Chapter 13
thirteen
Kit
Gentry was curled in a ball on the floor, her knees to her chest and her face troubled. He crept around her, his feet silent and sure. She’d wisely put all of her items up in a backpack that was pressed against the wall and her back. But luckily for him, she’d shifted in her sleep.
His lips curved despite himself. Clever girl. But that only made things worse for himself as he knelt down at her head and slowly dislodged the backpack. Gentry stirred slightly but remained asleep.
His heart thundering in his chest, he retreated to the bathroom and cast a silencing charm.
It took some digging, but he found his cell first. Fully charged.
He fumbled with the gadget. All thoughts fled his head when he saw his home screen.
“Oh no,” he whispered. Visha. Visha had called him twelve times.
His heart raced when he saw the last call had come in at midnight the night before, and he immediately tapped on her picture to call her back. And again. No answer.
He called Samar next, who answered on the first ring. “Is everyone safe?” He cut to the chase.
“If you mean that we’re being babysat by Weaver recruits, then yeah, we’re all fine and dandy over here,” his friend responded sarcastically, his voice thick with sleep.
“Where the hell are you and Visha? What’d you do to get baby Weavers raiding our supplies for snacks?
We are broke enough as it is without mean teenagers stealing our cookies. ”
Of course, she abandoned ship. It was typical Visha behavior. “Visha isn’t with me.”
”Well, she left at the same time you did.
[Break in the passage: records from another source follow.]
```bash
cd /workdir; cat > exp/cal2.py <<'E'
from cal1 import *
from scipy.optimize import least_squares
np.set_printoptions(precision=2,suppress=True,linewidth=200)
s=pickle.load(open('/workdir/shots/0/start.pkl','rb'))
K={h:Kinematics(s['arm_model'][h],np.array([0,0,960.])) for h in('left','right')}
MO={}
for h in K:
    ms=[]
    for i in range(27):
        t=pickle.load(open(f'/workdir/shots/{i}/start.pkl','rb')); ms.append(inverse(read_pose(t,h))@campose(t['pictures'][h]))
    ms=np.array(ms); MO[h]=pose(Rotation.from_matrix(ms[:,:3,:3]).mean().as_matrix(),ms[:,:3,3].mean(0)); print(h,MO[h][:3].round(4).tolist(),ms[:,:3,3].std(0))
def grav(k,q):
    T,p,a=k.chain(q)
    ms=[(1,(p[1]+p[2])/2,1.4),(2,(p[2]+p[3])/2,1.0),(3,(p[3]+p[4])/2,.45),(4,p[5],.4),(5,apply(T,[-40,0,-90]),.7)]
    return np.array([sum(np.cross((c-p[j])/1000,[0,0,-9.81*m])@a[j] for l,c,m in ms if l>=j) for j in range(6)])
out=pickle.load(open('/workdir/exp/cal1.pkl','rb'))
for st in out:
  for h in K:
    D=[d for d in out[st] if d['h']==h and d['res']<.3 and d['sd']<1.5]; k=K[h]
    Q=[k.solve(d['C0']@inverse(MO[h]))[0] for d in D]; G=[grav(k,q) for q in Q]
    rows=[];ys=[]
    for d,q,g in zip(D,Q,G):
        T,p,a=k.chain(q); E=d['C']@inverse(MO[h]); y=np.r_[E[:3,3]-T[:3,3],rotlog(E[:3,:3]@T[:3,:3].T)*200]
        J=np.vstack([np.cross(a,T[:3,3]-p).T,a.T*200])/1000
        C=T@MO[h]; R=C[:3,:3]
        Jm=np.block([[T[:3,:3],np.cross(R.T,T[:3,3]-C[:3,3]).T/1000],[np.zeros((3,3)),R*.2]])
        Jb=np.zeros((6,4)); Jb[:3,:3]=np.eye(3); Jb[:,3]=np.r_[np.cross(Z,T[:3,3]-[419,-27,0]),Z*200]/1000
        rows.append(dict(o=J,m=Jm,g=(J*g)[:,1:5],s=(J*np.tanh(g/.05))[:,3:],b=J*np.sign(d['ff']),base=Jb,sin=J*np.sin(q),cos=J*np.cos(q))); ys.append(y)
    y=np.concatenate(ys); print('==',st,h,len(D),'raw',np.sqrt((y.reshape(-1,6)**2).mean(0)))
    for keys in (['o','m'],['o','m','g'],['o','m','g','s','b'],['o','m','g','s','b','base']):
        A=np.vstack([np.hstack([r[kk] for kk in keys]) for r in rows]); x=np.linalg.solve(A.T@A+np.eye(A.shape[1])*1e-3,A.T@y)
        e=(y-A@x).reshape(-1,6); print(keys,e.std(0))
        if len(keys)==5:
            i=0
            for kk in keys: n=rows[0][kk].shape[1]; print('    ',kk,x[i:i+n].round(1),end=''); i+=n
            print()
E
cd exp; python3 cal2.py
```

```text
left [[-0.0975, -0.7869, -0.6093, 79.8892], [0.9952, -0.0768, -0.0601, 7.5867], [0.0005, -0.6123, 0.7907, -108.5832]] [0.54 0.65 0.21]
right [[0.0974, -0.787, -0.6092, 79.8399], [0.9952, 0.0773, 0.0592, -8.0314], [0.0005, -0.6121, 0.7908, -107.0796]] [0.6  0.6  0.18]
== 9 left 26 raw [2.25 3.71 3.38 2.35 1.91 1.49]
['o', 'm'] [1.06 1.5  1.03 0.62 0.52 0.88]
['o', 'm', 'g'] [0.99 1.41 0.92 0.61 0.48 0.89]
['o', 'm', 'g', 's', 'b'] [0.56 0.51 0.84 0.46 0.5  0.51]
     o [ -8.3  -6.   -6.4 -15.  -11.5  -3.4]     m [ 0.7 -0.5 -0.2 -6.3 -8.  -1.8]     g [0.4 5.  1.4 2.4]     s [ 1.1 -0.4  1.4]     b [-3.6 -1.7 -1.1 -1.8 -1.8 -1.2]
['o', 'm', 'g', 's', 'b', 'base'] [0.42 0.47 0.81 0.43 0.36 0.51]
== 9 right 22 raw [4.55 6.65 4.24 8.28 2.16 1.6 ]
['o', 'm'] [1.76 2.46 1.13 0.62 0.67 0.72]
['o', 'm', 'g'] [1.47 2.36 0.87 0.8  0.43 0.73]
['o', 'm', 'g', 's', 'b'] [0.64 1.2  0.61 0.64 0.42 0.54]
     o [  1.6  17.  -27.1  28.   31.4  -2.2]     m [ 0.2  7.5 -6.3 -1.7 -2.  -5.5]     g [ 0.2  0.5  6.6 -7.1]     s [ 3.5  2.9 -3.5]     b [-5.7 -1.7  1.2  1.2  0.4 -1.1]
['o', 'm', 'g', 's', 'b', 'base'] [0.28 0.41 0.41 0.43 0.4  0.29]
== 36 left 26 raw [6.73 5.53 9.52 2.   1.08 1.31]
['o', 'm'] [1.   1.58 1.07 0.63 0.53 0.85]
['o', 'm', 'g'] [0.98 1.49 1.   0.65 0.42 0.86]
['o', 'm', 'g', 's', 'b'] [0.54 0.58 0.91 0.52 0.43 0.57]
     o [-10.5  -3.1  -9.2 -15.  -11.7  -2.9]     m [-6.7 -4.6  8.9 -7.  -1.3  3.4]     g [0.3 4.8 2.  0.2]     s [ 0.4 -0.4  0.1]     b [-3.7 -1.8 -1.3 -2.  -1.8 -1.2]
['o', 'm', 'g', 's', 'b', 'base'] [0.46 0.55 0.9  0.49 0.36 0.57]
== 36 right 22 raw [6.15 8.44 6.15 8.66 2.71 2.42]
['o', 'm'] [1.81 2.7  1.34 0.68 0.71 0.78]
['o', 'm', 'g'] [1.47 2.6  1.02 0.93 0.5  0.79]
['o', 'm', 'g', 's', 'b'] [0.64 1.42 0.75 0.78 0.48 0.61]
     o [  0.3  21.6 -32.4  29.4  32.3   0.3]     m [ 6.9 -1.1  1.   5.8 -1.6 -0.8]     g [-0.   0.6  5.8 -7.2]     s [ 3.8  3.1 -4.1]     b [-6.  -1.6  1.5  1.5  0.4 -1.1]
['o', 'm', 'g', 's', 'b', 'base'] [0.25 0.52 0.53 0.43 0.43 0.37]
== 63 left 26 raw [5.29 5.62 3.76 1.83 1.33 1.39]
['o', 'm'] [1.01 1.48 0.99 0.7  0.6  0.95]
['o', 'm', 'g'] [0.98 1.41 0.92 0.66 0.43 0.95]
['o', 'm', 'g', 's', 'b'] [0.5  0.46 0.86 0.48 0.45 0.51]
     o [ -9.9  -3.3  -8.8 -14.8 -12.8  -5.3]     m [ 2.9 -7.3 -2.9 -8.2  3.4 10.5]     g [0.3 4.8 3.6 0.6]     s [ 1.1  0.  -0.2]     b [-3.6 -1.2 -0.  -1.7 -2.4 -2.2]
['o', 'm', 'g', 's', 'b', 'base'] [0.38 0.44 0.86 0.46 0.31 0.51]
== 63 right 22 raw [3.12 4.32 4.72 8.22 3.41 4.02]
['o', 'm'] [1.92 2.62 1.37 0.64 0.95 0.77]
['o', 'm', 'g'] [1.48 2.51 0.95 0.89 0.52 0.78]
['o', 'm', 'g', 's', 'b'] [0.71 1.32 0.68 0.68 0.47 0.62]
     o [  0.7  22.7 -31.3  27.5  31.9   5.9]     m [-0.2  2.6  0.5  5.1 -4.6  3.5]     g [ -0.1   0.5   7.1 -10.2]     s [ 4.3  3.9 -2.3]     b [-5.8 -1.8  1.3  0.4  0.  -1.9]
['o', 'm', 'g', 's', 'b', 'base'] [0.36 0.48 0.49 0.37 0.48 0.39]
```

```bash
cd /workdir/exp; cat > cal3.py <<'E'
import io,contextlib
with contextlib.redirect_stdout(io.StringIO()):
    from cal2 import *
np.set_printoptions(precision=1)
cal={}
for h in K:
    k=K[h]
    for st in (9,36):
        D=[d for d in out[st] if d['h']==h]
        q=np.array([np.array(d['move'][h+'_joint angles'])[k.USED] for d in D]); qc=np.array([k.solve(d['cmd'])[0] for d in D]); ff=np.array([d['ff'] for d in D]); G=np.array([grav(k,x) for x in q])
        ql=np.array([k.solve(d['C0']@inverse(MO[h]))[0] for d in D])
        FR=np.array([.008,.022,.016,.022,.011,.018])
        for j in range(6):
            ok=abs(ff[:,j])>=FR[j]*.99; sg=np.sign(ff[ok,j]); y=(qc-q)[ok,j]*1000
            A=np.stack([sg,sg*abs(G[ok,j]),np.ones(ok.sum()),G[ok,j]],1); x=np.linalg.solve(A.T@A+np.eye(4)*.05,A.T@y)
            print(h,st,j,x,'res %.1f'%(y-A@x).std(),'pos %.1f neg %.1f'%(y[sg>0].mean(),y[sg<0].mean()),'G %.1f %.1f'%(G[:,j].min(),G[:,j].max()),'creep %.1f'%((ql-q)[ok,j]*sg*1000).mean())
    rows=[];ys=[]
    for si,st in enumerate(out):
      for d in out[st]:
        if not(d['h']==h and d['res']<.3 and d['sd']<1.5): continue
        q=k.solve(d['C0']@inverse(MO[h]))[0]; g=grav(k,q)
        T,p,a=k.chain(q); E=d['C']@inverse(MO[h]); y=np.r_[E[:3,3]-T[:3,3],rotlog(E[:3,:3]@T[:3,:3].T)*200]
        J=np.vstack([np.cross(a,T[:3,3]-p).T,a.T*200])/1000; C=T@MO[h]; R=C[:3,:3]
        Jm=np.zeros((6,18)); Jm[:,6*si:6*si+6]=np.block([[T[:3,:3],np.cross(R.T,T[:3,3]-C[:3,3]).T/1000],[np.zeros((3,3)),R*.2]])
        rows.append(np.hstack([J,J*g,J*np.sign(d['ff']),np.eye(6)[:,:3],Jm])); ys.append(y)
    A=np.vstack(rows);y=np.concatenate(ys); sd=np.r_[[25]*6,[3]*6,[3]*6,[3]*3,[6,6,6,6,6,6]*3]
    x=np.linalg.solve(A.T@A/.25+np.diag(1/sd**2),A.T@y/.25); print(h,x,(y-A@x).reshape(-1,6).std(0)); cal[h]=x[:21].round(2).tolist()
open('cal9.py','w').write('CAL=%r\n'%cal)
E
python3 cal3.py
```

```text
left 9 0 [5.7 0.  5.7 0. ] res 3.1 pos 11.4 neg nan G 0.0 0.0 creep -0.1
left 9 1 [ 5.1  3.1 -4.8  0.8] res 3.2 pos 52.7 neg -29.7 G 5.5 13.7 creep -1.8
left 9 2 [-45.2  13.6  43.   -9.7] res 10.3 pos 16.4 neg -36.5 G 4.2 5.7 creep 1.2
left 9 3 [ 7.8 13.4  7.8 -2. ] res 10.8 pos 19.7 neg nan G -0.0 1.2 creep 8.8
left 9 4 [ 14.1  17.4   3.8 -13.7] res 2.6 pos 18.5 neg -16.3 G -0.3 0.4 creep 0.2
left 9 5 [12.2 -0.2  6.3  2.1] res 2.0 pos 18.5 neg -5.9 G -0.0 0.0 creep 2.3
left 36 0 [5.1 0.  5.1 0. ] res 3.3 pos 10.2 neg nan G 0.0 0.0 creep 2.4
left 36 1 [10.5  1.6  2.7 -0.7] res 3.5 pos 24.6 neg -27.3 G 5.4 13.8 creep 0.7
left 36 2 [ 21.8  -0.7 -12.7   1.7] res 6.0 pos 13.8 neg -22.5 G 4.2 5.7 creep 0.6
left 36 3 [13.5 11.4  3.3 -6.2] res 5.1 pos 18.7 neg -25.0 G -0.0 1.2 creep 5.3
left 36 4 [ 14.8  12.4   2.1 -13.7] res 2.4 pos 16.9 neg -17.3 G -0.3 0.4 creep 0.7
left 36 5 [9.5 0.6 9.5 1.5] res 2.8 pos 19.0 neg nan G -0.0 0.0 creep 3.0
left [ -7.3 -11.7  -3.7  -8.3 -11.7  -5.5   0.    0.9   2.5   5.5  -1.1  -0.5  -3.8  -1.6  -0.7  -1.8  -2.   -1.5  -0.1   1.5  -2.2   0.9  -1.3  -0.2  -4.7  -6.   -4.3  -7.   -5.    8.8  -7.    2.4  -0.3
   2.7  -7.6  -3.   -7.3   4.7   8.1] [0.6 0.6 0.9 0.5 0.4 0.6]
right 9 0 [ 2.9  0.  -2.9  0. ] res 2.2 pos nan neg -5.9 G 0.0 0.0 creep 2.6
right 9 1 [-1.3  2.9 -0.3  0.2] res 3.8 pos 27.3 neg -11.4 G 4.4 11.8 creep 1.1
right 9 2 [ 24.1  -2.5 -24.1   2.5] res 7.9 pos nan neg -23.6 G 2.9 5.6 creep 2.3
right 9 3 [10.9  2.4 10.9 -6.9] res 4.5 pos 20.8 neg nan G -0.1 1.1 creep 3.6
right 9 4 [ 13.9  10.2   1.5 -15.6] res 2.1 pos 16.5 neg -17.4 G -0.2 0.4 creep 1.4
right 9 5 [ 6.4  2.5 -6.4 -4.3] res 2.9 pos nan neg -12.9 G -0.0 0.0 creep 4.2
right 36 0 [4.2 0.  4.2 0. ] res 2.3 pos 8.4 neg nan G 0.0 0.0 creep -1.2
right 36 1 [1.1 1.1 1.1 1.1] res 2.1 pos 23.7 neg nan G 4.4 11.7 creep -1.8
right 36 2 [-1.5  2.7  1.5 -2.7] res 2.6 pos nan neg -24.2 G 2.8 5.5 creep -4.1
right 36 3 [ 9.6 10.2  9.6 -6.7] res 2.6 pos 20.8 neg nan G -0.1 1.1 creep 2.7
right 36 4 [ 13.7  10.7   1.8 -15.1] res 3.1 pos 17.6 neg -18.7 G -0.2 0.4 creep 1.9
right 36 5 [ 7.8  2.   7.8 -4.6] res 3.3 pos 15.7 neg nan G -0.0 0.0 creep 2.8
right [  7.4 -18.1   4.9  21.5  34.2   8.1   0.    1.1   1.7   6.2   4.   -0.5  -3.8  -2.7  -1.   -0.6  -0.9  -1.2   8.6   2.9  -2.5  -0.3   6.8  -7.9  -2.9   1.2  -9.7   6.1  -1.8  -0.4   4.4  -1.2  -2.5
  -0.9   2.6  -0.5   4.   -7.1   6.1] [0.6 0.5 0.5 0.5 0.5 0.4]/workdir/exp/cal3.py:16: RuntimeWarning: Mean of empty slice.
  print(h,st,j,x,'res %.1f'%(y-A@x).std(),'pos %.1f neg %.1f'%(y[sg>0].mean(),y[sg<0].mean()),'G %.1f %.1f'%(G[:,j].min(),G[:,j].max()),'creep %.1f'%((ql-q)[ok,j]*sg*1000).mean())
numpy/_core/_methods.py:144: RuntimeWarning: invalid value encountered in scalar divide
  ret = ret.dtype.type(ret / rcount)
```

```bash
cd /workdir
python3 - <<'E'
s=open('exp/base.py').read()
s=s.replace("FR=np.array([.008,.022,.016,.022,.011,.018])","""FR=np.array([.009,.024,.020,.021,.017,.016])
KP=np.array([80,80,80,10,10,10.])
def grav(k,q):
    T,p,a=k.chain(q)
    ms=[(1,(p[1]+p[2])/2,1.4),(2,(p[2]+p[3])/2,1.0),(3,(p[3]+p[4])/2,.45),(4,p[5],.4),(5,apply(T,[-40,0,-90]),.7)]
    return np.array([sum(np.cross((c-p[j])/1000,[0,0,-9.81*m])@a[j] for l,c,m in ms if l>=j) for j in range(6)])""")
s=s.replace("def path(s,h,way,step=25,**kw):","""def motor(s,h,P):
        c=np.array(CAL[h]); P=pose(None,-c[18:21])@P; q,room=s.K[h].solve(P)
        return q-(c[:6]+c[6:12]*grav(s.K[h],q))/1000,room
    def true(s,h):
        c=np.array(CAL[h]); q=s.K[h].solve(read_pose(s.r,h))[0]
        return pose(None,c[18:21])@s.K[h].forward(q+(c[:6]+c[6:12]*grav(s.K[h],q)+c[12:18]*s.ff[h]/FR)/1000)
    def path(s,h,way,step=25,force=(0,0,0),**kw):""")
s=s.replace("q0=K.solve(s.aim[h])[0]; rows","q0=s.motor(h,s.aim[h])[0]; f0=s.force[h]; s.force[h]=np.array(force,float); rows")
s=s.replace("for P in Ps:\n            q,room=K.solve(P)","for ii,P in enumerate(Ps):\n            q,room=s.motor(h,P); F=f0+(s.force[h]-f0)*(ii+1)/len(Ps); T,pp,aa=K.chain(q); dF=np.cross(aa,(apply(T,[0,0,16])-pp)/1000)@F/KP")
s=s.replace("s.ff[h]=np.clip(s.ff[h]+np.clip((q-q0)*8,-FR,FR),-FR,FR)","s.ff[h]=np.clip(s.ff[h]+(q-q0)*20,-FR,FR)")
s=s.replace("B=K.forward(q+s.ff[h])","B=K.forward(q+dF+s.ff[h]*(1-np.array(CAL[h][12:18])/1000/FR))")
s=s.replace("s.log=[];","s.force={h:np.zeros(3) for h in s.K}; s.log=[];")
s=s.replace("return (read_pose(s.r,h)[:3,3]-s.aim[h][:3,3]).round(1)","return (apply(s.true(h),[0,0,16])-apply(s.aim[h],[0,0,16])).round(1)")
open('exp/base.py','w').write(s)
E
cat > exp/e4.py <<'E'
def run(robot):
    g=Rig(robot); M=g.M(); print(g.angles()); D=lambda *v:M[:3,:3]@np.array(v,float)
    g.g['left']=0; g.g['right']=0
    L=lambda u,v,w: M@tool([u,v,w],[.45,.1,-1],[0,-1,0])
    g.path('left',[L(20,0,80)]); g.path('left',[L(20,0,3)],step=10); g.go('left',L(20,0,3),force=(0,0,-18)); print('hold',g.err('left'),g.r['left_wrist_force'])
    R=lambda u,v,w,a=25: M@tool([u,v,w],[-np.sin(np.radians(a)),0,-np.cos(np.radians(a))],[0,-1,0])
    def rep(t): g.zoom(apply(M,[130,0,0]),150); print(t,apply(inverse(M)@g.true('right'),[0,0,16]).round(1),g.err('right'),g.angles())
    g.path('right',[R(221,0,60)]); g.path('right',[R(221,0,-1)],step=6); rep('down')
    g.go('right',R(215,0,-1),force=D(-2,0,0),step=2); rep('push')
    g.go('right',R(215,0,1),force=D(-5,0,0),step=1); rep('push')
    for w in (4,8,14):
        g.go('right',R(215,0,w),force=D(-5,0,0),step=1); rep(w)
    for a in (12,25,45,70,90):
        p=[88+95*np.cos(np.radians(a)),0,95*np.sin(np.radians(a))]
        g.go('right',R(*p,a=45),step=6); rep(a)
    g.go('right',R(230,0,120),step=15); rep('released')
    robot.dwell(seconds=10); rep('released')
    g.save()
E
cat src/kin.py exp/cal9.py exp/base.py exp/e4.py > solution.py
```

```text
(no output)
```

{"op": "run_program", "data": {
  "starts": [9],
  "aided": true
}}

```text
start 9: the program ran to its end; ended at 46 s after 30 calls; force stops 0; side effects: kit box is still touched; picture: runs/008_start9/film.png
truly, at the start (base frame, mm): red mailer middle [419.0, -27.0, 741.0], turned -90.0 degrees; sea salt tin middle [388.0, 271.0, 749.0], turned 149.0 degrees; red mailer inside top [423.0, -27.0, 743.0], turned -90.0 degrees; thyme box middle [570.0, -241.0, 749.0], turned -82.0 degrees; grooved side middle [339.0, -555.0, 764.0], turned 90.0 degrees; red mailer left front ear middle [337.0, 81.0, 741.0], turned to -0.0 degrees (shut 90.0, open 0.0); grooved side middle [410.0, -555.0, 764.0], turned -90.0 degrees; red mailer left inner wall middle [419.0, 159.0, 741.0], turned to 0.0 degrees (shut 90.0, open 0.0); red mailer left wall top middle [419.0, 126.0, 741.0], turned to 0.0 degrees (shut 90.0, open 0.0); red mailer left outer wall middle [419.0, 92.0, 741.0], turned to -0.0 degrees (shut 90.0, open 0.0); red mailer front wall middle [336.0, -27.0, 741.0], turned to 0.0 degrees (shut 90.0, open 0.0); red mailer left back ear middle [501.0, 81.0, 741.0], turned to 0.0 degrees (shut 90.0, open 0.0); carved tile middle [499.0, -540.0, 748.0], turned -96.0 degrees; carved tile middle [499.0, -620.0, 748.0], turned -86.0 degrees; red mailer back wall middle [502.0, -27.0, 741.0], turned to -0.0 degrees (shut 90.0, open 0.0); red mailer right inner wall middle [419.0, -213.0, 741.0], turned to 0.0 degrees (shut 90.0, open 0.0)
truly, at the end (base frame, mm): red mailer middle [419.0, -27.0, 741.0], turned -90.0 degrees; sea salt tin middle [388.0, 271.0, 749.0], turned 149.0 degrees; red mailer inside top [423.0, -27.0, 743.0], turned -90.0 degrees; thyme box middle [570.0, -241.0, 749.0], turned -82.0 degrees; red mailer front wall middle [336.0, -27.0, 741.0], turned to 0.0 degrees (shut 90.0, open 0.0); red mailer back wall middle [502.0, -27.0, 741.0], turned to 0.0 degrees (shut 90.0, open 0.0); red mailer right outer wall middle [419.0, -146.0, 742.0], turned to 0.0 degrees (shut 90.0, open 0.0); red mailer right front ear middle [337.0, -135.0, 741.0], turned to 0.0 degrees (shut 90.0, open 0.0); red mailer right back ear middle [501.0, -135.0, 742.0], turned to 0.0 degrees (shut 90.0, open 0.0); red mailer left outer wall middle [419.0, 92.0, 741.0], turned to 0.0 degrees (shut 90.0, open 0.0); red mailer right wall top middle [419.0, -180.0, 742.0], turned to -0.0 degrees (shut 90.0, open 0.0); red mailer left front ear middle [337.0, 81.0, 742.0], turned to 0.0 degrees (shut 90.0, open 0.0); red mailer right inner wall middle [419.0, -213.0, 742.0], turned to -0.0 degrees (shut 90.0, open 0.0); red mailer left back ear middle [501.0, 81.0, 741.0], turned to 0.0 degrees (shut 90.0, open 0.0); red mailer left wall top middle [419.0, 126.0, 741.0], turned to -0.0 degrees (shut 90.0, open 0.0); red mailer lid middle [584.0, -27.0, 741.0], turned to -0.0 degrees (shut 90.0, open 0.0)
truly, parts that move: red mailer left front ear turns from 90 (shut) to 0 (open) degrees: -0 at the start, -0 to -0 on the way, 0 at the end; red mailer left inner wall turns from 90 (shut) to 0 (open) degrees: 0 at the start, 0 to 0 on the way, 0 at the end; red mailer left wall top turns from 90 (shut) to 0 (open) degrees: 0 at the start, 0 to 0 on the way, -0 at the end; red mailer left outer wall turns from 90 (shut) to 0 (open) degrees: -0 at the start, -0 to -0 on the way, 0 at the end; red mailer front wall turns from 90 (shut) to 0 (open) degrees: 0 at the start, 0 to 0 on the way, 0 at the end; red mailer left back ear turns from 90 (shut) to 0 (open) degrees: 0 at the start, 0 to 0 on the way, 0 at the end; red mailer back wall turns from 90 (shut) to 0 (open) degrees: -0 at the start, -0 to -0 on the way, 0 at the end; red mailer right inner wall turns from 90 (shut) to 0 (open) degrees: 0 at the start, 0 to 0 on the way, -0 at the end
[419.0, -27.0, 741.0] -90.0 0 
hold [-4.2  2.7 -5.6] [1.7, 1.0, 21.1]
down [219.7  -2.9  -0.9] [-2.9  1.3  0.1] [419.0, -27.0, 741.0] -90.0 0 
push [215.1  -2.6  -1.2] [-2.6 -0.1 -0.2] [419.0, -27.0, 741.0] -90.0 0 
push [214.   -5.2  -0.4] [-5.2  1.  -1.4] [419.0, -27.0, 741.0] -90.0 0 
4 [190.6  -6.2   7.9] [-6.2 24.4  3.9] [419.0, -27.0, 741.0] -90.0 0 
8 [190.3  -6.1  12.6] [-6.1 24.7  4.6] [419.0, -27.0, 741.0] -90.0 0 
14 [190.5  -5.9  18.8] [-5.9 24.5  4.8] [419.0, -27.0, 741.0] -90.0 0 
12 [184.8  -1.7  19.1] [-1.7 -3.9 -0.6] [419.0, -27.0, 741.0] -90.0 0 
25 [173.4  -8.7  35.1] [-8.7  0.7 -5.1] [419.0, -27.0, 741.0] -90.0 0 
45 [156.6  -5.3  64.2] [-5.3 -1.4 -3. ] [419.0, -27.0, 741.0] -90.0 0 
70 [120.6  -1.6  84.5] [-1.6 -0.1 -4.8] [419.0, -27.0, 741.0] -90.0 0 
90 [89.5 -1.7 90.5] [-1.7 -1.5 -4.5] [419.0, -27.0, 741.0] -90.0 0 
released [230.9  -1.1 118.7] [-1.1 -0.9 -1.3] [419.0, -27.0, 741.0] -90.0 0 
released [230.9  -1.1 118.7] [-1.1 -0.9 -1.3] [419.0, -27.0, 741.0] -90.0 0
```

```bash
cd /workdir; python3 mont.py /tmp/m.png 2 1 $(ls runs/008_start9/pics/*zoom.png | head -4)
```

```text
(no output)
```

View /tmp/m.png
Days ago. Left me to mind the recruits and everything else. So considerate of her,” Samar said drily.
“Sam, Clea has her hair. She made a deal with the Weavers.”
The line went quiet for a few moments. “She manipulated you into doing something stupid, didn’t she.” It wasn’t a question.
Kit squeezed the phone in his hand and closed his eyes. “Yeah, she did. Only this time she gambled on the one thing I couldn’t do. Now I’m not sure how I’ll get us out of this.”
“Shit. That’s bad,” Samar bit out, and it was to his credit that he didn’t ask any further questions. “Well, let’s hope the Weavers don’t burn our camp to the ground in a few days. That fucking bitch.” He sounded pissed.
“I’ll figure something out,” Kit said, unsure of what else to say.
“Find Visha,” Samar said, “there is a way to deal with this. She can offer her own head to the Weavers. A debt paid with blood, Kit. We have kid apprentices. They don’t deserve to die because she’s more greedy than smart.”
“No”—the word tore itself from his throat—“there has to be another way.”
“You know I’m right, Kit.”
Kit hung up, not wanting the conversation to continue. He never would’ve thought that Samar would suggest such a thing. The other man had grown up with Visha, had considered Raja his father too. How could he ever suggest killing Raja’s daughter, the woman he once considered his sister?
Because Samar is a leader now. He has to think past his own feelings.
On an intellectual level, he understood it.
He’d seen the shift in his friend over the years, from follower to leader as Visha skirted her duties.
Perhaps if Kit had been around to meet the new recruits, invest in them, he’d feel the same.
Pushing back his feelings because time was limited, Kit dug through the rest of the backpack. He needed to get those Favors and leave, preferably before Gentry woke up. He didn’t want to linger any longer than necessary.
Triumph sang through his blood once he found the first pink-tinted paper smeared with red in a small envelope. Power emanating from the small slip made his fingers tingle.
He made quick work through the rest of the backpack, which was stuffed full of electronics and old, annotated notebooks that would make any librarian proud.
Dread and desperation took its hold as he realized the second Favor was nowhere to be found.
He flipped through the notebooks, checked the lining, dismantled phone cases.
Nothing.
It was only after an hour of searching that Kit realized there was one last place he’d yet to check. She had to be hiding the final Favor on her person. Frustration made him clench his teeth.
That girl was too clever for her own good.